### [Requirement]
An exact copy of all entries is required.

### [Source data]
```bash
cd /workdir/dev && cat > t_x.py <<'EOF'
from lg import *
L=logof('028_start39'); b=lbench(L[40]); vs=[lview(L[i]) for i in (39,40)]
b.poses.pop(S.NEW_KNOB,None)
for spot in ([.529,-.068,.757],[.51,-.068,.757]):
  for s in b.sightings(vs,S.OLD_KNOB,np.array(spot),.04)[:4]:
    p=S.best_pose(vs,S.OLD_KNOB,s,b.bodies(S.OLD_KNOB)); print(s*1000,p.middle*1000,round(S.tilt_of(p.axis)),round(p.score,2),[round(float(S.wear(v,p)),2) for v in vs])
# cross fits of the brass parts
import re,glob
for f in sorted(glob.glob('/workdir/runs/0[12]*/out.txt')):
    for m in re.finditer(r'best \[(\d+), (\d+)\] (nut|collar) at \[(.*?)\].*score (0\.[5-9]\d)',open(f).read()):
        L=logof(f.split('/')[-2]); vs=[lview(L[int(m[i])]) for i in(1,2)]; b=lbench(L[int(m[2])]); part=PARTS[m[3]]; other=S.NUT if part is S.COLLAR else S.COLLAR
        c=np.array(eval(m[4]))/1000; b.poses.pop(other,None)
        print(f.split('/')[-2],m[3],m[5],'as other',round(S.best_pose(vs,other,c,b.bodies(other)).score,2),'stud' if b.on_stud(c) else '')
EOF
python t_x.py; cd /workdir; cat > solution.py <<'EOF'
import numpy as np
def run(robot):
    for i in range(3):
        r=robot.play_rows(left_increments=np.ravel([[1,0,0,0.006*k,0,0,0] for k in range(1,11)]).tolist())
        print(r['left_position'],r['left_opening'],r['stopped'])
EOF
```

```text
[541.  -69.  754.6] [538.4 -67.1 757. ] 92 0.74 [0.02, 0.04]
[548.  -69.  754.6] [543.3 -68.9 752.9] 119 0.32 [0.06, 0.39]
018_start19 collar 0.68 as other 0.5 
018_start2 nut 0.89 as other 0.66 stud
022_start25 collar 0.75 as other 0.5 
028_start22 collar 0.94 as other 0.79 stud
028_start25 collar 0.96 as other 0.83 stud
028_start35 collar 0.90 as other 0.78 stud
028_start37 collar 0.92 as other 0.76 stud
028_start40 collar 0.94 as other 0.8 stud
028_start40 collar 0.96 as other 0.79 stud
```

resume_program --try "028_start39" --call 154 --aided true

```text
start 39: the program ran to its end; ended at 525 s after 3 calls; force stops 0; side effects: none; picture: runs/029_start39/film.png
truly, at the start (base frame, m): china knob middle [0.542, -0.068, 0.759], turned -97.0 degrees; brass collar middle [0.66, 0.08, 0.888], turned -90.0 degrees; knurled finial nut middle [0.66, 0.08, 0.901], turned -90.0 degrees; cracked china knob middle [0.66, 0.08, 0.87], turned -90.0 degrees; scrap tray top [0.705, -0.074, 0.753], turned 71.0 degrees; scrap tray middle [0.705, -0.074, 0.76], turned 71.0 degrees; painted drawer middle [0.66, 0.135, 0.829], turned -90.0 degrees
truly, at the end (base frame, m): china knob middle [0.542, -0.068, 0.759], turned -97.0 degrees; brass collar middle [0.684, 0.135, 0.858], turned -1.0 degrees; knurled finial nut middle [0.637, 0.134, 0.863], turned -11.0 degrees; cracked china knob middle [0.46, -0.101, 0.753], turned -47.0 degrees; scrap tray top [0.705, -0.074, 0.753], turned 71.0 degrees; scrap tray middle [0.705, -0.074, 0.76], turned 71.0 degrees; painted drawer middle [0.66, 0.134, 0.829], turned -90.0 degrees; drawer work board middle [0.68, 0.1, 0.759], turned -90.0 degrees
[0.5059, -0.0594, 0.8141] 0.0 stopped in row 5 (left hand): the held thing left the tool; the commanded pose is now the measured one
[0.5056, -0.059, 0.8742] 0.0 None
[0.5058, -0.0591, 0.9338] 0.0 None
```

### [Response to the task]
```bash
cd /workdir/dev && cat > t_x.py <<'EOF'
from lg import *
L=logof('028_start39'); b=lbench(L[40]); vs=[lview(L[i]) for i in (39,40)]
b.poses.pop(S.NEW_KNOB,None)
for spot in ([.529,-.068,.757],[.51,-.068,.757]):
  for s in b.sightings(vs,S.OLD_KNOB,np.array(spot),.04)[:4]:
    p=S.best_pose(vs,S.OLD_KNOB,s,b.bodies(S.OLD_KNOB)); print(s*1000,p.middle*1000,round(S.tilt_of(p.axis)),round(p.score,2),[round(float(S.wear(v,p)),2) for v in vs])
# cross fits of the brass parts
import re,glob
for f in sorted(glob.glob('/workdir/runs/0[12]*/out.txt')):
    for m in re.finditer(r'best \[(\d+), (\d+)\] (nut|collar) at \[(.*?)\].*score (0\.[5-9]\d)',open(f).read()):
        L=logof(f.split('/')[-2]); vs=[lview(L[int(m[i])]) for i in(1,2)]; b=lbench(L[int(m[2])]); part=PARTS[m[3]]; other=S.NUT if part is S.COLLAR else S.COLLAR
        c=np.array(eval(m[4]))/1000; b.poses.pop(other,None)
        print(f.split('/')[-2],m[3],m[5],'as other',round(S.best_pose(vs,other,c,b.bodies(other)).score,2),'stud' if b.on_stud(c) else '')
EOF
python t_x.py; cd /workdir; cat > solution.py <<'EOF'
import numpy as np
def run(robot):
    for i in range(3):
        r=robot.play_rows(left_increments=np.ravel([[1,0,0,0.006*k,0,0,0] for k in range(1,11)]).tolist())
        print(r['left_position'],r['left_opening'],r['stopped'])
EOF
```

```text
[541.  -69.  754.6] [538.4 -67.1 757. ] 92 0.74 [0.02, 0.04]
[548.  -69.  754.6] [543.3 -68.9 752.9] 119 0.32 [0.06, 0.39]
018_start19 collar 0.68 as other 0.5 
018_start2 nut 0.89 as other 0.66 stud
022_start25 collar 0.75 as other 0.5 
028_start22 collar 0.94 as other 0.79 stud
028_start25 collar 0.96 as other 0.83 stud
028_start35 collar 0.90 as other 0.78 stud
028_start37 collar 0.92 as other 0.76 stud
028_start40 collar 0.94 as other 0.8 stud
028_start40 collar 0.96 as other 0.79 stud
```

resume_program --try "028_start39" --call 154 --aided true

```text
start 39: the program ran to its end; ended at 525 s after 3 calls; force stops 0; side effects: none; picture: runs/029_start39/film.png
truly, at the start (base frame, m): china knob middle [0.542, -0.068, 0.759], turned -97.0 degrees; brass collar middle [0.66, 0.08, 0.888], turned -90.0 degrees; knurled finial nut middle [0.66, 0.08, 0.901], turned -90.0 degrees; cracked china knob middle [0.66, 0.08, 0.87], turned -90.0 degrees; scrap tray top [0.705, -0.074, 0.753], turned 71.0 degrees; scrap tray middle [0.705, -0.074, 0.76], turned 71.0 degrees; painted drawer middle [0.66, 0.135, 0.829], turned -90.0 degrees
truly, at the end (base frame, m): china knob middle [0.542, -0.068, 0.759], turned -97.0 degrees; brass collar middle [0.684, 0.135, 0.858], turned -1.0 degrees; knurled finial nut middle [0.637, 0.134, 0.863], turned -11.0 degrees; cracked china knob middle [0.46, -0.101, 0.753], turned -47.0 degrees; scrap tray top [0.705, -0.074, 0.753], turned 71.0 degrees; scrap tray middle [0.705, -0.074, 0.76], turned 71.0 degrees; painted drawer middle [0.66, 0.134, 0.829], turned -90.0 degrees; drawer work board middle [0.68, 0.1, 0.759], turned -90.0 degrees
[0.5059, -0.0594, 0.8141] 0.0 stopped in row 5 (left hand): the held thing left the tool; the commanded pose is now the measured one
[0.5056, -0.059, 0.8742] 0.0 None
[0.5058, -0.0591, 0.9338] 0.0 None
```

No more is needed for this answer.